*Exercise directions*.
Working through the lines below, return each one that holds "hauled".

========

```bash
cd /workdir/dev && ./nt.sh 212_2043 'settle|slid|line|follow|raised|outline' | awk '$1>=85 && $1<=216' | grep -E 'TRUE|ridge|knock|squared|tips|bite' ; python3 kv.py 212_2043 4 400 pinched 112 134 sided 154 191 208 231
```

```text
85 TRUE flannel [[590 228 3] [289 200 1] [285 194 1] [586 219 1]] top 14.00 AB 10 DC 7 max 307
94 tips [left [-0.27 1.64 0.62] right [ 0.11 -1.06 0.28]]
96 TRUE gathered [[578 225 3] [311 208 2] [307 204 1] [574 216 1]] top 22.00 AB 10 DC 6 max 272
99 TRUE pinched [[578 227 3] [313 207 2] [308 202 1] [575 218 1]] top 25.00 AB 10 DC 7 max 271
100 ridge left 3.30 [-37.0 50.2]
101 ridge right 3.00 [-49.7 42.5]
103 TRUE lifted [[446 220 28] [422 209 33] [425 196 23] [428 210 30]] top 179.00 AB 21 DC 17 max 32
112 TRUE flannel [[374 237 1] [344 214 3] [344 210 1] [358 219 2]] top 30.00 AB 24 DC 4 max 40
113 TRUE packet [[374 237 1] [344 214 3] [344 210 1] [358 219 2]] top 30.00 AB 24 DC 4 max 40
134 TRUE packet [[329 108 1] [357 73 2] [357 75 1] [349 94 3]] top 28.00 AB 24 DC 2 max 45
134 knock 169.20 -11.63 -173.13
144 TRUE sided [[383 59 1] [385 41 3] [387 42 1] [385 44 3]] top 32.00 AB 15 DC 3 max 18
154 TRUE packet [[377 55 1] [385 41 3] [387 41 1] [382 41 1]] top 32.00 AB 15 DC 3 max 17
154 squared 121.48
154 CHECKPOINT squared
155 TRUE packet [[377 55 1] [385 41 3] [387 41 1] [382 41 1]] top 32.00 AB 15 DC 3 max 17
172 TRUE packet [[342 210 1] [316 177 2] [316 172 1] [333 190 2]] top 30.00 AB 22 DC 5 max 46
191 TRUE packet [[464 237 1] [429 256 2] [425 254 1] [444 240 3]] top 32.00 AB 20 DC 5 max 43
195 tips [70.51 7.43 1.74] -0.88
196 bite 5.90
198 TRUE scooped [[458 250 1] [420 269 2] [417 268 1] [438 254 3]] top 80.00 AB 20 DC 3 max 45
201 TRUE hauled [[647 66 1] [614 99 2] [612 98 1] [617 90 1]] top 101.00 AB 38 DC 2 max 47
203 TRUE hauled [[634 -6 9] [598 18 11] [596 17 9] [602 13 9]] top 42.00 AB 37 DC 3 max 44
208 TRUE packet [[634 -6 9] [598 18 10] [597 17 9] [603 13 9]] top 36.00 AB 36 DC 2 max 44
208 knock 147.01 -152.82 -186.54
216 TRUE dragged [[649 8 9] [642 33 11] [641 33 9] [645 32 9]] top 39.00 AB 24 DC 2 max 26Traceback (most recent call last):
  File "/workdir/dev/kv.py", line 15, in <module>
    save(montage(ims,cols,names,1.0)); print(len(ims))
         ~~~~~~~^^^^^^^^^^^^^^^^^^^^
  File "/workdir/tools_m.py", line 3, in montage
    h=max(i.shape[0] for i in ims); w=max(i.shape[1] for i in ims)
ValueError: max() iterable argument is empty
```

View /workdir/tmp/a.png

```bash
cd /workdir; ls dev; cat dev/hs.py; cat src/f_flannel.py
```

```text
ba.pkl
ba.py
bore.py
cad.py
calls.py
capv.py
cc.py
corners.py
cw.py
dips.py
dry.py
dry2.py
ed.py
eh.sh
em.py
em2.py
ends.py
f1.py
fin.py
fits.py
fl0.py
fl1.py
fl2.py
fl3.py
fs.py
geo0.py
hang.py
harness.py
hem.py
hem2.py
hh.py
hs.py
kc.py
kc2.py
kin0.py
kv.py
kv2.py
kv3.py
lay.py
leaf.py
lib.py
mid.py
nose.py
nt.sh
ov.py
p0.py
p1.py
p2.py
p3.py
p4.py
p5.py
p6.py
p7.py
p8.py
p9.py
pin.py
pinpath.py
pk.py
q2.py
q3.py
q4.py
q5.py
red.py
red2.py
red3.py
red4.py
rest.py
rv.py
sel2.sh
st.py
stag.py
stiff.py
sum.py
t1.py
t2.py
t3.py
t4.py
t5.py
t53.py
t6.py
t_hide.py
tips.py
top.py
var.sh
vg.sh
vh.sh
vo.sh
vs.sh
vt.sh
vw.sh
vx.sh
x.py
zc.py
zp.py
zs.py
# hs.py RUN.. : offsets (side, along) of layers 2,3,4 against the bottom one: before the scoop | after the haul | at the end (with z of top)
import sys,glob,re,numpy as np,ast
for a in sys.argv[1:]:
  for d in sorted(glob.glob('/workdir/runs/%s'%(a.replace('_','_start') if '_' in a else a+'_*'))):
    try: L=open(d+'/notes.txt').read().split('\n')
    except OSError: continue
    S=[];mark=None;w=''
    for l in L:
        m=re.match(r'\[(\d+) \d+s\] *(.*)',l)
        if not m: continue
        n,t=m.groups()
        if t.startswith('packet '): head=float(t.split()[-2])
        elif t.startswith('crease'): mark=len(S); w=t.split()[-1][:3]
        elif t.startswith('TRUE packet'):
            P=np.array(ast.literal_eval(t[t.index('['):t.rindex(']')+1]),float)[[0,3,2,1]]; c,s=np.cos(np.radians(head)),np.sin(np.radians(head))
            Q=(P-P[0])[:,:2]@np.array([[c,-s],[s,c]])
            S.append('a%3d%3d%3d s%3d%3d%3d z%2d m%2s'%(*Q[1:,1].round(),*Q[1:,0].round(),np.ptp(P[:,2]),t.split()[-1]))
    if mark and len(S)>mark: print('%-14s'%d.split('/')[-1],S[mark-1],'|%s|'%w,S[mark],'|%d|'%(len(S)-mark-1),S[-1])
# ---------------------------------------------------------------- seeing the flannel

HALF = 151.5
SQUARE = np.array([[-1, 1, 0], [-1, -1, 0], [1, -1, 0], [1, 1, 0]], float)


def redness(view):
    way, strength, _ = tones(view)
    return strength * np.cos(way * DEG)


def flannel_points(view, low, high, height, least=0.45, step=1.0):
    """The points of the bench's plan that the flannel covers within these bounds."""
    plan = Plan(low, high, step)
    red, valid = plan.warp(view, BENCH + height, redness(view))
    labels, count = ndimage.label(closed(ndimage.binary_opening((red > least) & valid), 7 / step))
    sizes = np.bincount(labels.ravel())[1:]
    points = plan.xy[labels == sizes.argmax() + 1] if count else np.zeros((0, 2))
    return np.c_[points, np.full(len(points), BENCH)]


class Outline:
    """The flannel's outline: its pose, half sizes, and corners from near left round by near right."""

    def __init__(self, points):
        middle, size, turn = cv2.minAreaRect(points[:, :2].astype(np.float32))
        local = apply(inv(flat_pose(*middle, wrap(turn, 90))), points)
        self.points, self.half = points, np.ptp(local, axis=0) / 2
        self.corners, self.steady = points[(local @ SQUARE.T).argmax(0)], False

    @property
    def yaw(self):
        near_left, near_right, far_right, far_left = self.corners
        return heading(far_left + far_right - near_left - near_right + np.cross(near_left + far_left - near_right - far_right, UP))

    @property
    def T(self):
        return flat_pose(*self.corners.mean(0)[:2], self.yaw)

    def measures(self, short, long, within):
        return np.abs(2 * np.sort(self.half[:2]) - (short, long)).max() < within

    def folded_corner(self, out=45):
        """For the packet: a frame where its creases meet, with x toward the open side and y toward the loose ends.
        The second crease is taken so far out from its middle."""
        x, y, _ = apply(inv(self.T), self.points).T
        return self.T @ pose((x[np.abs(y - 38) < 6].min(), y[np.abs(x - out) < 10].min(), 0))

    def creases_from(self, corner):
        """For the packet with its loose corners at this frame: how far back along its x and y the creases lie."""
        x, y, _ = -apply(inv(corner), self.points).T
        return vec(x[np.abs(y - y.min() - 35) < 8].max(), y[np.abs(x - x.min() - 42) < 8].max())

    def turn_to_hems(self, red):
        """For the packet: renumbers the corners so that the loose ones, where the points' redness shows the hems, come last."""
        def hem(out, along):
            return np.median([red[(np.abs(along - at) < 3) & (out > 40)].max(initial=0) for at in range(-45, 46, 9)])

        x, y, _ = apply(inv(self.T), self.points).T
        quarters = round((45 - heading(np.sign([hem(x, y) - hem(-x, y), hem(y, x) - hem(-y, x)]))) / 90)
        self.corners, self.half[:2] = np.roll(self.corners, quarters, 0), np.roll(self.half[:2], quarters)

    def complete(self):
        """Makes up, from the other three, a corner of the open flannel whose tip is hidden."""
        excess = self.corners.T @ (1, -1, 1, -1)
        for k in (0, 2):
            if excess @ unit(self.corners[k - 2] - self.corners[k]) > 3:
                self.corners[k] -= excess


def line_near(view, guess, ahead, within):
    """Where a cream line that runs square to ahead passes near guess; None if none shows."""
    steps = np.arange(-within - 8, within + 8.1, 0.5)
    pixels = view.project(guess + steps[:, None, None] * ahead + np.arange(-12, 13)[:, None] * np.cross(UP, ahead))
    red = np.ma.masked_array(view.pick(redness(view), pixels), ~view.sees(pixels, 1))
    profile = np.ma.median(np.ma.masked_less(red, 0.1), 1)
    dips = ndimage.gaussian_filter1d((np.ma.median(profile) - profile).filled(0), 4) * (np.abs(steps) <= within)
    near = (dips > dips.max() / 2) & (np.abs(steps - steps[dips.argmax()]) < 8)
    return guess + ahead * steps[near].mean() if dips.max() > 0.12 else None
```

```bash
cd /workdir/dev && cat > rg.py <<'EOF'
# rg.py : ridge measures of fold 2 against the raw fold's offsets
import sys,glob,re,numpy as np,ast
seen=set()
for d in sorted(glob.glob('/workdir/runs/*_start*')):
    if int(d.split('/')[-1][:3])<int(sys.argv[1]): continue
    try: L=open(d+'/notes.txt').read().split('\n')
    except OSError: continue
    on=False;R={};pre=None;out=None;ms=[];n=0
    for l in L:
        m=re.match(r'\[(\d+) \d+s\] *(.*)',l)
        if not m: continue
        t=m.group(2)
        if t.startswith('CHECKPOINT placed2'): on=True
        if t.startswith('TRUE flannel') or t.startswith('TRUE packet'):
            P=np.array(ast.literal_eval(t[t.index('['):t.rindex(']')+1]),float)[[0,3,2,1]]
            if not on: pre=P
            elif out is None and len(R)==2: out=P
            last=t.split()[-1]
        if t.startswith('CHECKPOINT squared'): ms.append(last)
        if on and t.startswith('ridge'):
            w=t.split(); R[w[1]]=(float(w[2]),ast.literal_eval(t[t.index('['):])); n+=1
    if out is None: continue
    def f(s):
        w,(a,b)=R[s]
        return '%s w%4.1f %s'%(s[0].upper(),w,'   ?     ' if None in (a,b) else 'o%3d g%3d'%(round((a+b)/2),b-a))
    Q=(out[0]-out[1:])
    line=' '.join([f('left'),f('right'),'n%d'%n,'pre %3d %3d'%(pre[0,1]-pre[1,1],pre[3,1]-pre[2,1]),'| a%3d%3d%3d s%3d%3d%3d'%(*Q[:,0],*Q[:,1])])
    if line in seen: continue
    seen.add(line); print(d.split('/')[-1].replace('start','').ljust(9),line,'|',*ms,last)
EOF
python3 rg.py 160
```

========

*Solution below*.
201 TRUE hauled [[647 66 1] [614 99 2] [612 98 1] [617 90 1]] top 101.00 AB 38 DC 2 max 47
203 TRUE hauled [[634 -6 9] [598 18 11] [596 17 9] [602 13 9]] top 42.00 AB 37 DC 3 max 44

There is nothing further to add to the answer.